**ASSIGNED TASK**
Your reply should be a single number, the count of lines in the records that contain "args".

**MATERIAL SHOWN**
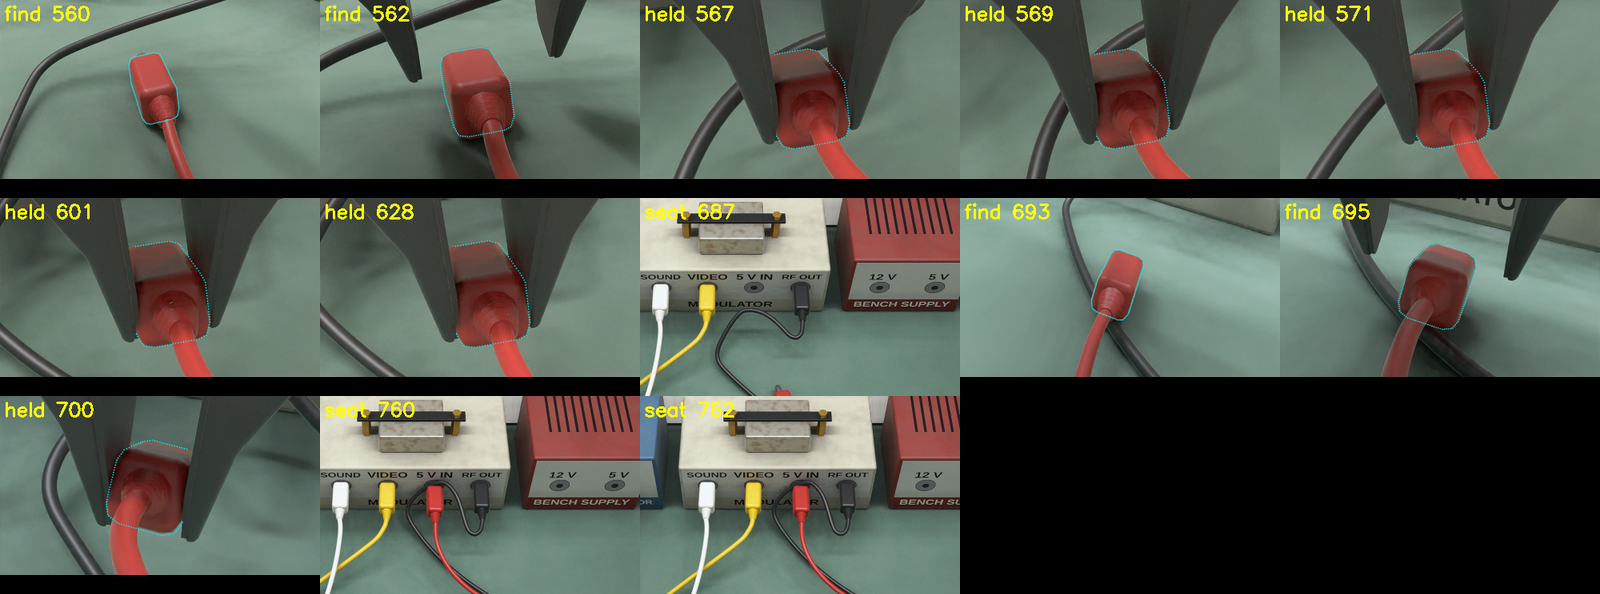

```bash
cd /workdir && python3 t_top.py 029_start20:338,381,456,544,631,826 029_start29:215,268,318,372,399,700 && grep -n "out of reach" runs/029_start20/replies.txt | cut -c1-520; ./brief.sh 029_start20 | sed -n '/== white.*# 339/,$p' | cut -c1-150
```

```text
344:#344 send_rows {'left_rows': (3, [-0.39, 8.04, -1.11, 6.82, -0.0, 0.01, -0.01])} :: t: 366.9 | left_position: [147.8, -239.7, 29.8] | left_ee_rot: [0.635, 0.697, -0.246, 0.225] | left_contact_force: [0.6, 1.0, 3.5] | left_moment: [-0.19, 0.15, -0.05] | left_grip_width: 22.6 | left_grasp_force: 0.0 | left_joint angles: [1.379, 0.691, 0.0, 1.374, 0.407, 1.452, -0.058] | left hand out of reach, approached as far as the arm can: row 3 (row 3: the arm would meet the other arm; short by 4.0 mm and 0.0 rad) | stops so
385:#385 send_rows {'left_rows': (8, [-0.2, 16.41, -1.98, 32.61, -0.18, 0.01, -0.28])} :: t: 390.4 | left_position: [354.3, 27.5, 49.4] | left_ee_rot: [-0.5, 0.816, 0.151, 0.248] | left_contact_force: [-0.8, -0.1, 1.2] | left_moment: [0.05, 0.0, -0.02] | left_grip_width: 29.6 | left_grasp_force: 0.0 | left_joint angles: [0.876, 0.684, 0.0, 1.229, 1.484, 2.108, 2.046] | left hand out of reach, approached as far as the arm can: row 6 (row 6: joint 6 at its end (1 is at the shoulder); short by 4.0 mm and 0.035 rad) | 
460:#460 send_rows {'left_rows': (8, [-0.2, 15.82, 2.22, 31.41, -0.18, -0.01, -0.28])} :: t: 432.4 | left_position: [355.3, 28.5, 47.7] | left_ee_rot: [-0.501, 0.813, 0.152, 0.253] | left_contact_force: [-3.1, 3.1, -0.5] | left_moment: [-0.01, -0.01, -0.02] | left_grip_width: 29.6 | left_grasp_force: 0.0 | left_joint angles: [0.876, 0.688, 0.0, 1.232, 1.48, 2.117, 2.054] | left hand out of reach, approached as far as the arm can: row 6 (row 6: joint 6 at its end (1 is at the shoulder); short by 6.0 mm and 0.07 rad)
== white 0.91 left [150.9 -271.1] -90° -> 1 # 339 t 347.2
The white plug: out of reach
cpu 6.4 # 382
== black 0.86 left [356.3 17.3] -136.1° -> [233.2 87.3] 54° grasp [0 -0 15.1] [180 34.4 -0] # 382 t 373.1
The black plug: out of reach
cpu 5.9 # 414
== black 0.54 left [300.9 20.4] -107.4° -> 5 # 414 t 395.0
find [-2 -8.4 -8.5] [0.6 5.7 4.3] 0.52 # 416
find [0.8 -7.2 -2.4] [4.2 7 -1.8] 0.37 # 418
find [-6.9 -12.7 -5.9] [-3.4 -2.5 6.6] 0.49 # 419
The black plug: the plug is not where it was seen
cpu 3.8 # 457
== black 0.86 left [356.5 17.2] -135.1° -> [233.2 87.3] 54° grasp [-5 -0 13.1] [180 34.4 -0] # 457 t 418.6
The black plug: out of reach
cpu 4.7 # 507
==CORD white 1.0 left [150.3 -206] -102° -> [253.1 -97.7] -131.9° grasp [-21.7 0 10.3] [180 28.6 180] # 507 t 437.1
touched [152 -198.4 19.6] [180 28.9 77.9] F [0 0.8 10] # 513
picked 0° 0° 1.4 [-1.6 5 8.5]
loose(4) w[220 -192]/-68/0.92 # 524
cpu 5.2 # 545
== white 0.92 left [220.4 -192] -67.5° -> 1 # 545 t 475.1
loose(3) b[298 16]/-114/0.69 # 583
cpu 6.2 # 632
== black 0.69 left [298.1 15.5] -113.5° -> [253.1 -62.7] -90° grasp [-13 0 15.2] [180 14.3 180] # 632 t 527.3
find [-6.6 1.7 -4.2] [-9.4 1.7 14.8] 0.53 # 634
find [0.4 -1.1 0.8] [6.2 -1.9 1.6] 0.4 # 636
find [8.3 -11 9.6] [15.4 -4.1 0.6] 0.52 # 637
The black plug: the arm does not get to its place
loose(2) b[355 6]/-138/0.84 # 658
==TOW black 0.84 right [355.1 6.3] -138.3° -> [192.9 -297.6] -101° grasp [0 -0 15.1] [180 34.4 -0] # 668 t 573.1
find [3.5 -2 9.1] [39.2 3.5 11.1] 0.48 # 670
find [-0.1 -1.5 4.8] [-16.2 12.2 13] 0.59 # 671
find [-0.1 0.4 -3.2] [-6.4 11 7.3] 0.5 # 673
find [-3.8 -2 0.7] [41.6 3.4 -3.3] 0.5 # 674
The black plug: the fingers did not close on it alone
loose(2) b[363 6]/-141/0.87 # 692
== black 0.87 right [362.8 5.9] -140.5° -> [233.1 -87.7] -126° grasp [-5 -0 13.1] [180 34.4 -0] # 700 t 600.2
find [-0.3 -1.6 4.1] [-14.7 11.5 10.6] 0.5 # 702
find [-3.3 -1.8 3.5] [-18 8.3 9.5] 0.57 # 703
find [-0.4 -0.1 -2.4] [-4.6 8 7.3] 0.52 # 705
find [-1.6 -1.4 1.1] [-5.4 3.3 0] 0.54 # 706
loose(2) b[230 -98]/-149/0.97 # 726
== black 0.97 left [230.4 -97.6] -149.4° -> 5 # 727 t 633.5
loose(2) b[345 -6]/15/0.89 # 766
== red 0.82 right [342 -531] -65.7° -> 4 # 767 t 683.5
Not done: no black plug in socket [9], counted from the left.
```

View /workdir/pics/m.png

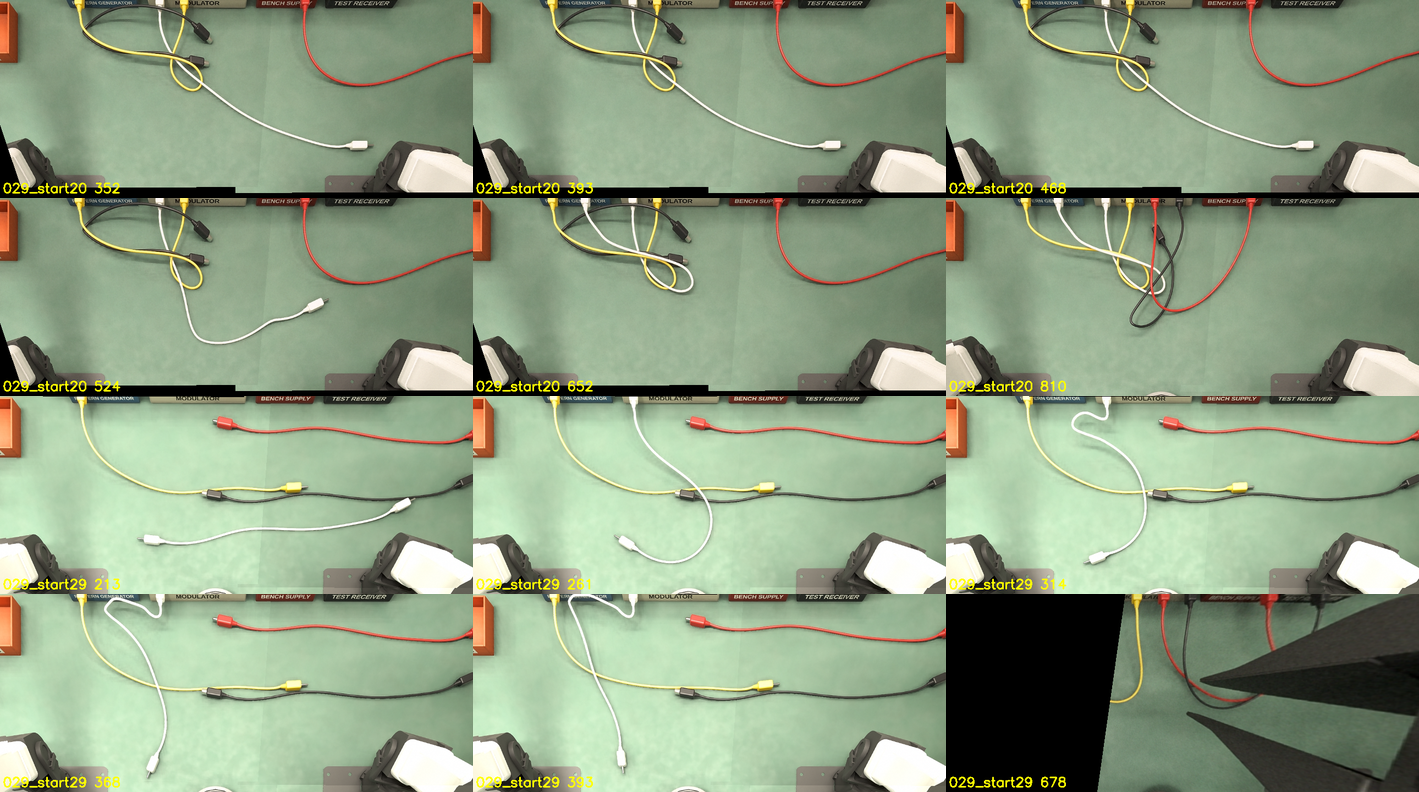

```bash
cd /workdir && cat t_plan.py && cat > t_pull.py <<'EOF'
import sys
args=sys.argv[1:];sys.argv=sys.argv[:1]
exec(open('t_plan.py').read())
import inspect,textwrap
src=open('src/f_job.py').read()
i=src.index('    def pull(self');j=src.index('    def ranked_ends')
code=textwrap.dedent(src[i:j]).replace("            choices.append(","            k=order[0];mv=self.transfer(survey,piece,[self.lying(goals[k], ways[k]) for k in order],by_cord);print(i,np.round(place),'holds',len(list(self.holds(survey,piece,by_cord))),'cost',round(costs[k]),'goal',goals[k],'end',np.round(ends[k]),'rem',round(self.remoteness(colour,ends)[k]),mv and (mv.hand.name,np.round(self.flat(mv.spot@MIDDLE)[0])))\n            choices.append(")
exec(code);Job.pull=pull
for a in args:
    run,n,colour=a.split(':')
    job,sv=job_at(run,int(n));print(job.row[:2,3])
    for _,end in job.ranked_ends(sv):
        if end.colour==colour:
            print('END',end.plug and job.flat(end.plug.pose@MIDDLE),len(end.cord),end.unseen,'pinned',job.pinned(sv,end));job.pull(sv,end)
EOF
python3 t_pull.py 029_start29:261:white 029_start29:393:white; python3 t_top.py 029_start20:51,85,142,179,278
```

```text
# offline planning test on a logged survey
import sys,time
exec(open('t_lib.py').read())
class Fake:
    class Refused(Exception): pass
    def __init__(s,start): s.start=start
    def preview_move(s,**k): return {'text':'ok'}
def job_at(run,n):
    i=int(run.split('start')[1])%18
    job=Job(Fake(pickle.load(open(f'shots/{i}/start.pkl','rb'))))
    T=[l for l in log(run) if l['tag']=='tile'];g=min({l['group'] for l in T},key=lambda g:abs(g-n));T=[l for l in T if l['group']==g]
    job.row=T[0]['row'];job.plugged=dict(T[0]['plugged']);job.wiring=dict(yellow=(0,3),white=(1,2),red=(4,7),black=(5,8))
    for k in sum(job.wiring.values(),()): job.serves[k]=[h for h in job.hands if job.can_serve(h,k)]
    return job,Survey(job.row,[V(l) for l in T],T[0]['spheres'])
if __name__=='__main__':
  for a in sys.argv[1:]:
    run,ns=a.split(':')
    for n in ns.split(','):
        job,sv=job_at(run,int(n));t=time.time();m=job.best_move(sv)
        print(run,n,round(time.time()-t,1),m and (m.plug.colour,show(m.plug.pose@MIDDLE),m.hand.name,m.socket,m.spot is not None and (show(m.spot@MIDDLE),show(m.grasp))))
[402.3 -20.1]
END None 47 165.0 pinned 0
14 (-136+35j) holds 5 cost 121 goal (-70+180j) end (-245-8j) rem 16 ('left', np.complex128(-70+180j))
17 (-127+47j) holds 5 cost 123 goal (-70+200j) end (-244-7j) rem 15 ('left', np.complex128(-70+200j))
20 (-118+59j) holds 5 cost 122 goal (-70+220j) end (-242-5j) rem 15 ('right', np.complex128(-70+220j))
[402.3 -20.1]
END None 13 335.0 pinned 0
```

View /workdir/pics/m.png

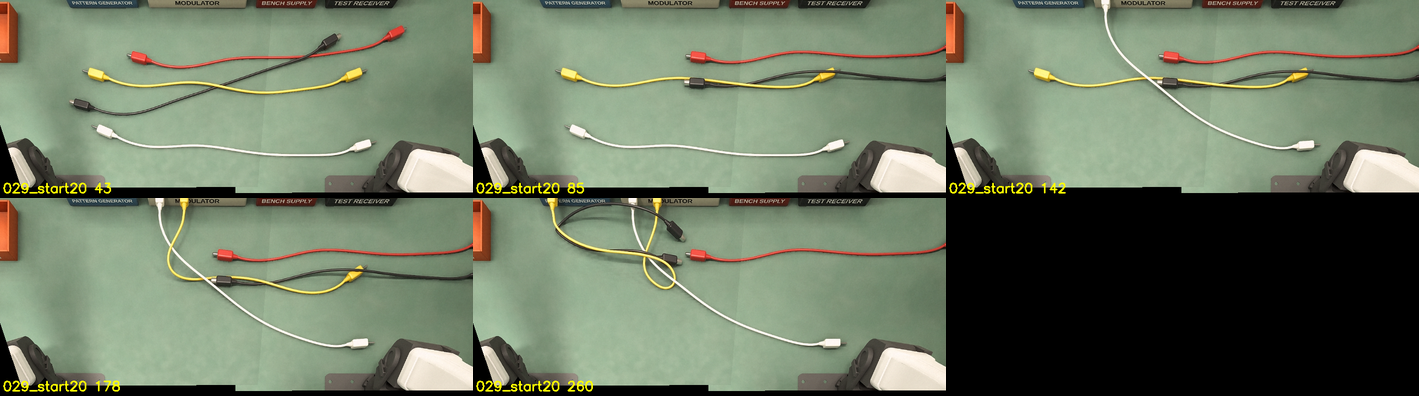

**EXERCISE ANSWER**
2